Sull’appello della contribuente, la C.T.R. della Campania, con sentenza 7720/2021 statuiva che .
Avverso la summenzionata decisione propone ricorso per cassazione la società RAGIONE_SOCIALE svolgendo cinque motivi.
Il Comune di Salerno non ha svolto attività difensiva.
MOTIVI DI DIRITTO
1.La prima censura deduce . Si assume che i giudici di appello non hanno in alcun modo esaminato le deduzioni formulate dalla società RAGIONE_SOCIALE né tenuto conto dell’intervenuto e perfezionato riconoscimento, con decorrenza sin dal 28 dicembre 2007, da parte della competente Agenzia del Territorio del fabbricato in oggetto quale unità collabente, e come tale accatastato nel Catasto Fabbricato del Comune di Salerno, come comprovato dalla documentazione già agli atti del giudizio ( Visura Unità Collabente al 12/02/2020 e DOCFA, rispettivamente doc. sub. 3 e sub. 2 compiegati alla Memoria ex art. 32, 2 c., del d.lgs. n. 546/1992).
2.La seconda doglianza denuncia la violazione o falsa applicazione di norme di diritto ex art. 49 del d.lgs. n, 546/1992 ed art. 360, primo comma, n. 5, c.p.c. con particolare riferimento alle norme vigenti in materia di IMU, di cui agli artt. 1-15 del d.lgs. n. 504/1992, agli artt. 8, 9 e 14 del d.lgs. n. 23/2011, all’art. 13 del d.l. 201/2011 ed all’art. 1 della legge n. 147/2013 , Si obietta di aver dedotto la non assoggettabilità ad IMU, anche per l’esercizio 2014, del fabbricato in oggetto, in quanto unità collabente, ma che il decidente avrebbe interpretato erroneamente la disciplina vigente in materia di imposizione IMU, in epigrafe richiamata, concludendo per il rigetto dell’Appello.
3.Il terzo motivo lamenta l’omesso esame circa un fatto decisivo per il giudizio che è stato oggetto di discussione tra le parti ex art. 49 del d.lgs.n, 546/1992 ed art. 360, primo comma, n. 5, c.p.c. con particolare riferimento all’omesso esame e considerazione di tutti motivi di doglianza articolati dall’odierna ricorrente per Cassazione.

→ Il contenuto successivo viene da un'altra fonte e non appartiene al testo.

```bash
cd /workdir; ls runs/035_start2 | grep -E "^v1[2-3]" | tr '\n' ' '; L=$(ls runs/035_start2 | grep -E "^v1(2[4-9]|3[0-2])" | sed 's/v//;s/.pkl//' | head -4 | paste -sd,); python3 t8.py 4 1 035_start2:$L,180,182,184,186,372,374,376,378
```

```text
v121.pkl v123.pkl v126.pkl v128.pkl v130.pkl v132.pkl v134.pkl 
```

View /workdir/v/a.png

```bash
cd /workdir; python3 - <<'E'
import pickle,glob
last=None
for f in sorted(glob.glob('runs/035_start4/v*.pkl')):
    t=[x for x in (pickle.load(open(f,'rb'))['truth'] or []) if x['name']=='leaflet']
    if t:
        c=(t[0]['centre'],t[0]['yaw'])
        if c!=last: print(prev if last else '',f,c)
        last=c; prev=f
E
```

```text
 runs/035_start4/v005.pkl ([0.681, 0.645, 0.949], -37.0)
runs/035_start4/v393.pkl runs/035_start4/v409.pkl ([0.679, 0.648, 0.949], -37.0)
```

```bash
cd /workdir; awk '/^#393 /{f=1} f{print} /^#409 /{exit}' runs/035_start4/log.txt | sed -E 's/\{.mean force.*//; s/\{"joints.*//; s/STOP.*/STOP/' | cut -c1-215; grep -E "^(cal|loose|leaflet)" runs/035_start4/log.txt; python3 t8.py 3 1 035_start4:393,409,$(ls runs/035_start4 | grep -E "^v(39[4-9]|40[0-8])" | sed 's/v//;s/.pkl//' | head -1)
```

Si deduce che il focus della controversia risiede nella natura intrinseca ed oggettiva del fabbricato come ‘collabente’ e, di riflesso, nel suo non assoggettamento all’IMU pretesa dall’Ufficio per l’anno 2014, circostanza non considerata dal giudicante.
Aggiunge la società che, in ogni caso, aveva formulato ulteriori motivi di censura della prima sentenza in merito ai quali i giudici di appello hanno omesso di deliberare; in particolare si deduce di aver formulato ulteriori motivi con particolare riferimento al difetto di motivazione dell’atto impugnato; all’incomprensibile suddivisione della imposta in due periodi, con applicazione della medesima aliquota del 10,60 per mille: il primo periodo di dieci mesi (dal 1/1 al 31/10/2014) ed il secondo di due mesi (dal 1/11 al 31/12/2014); alla eccepita incomprensibilità del riferimento alla ‘Dichiarazione’ che sarebbe stata presentata in data 4/06/2019 e contraddistinta dal ‘Numero d’ordine: 1’ ; – alla mancata indicazione da parte dell’Ufficio nell’atto impugnato della condizione di assoluta inagibilità del Fabbricato e, quindi, alla sua riscontrata inidoneità a produrre alcun reddito; all’errore e/o incongruenze di calcolo, atteso che, applicando al valore assunto dall’Ufficio di € 6.643.045,50, l’aliquota indicata del ‘10,60’ si ottiene l’importo di € 70.416,28 non corrispondente all’imposta IMU pari a € 35.209,00; – infine alla inadeguata motivazione concernente le sanzioni applicate, in quanto assolutamente generica e stereotipata.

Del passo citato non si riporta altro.